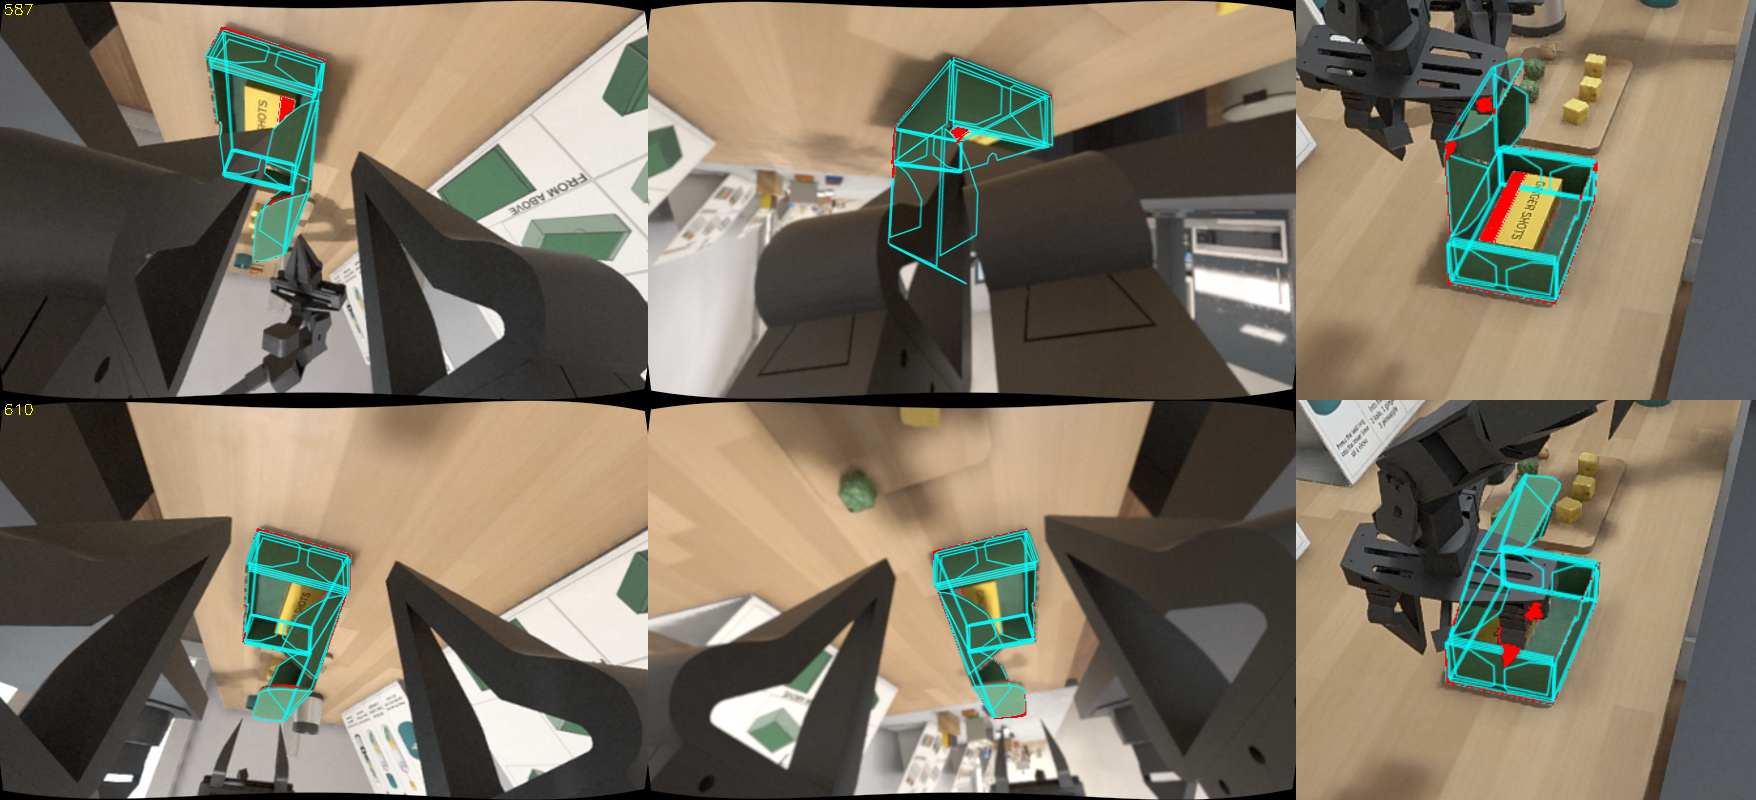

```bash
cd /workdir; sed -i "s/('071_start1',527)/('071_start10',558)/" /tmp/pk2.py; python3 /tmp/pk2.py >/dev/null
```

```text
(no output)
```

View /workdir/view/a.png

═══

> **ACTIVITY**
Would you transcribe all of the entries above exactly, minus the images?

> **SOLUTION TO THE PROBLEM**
```bash
cd /workdir; sed -i "s/('071_start1',527)/('071_start10',558)/" /tmp/pk2.py; python3 /tmp/pk2.py >/dev/null
```

```text
(no output)
```

View /workdir/view/a.png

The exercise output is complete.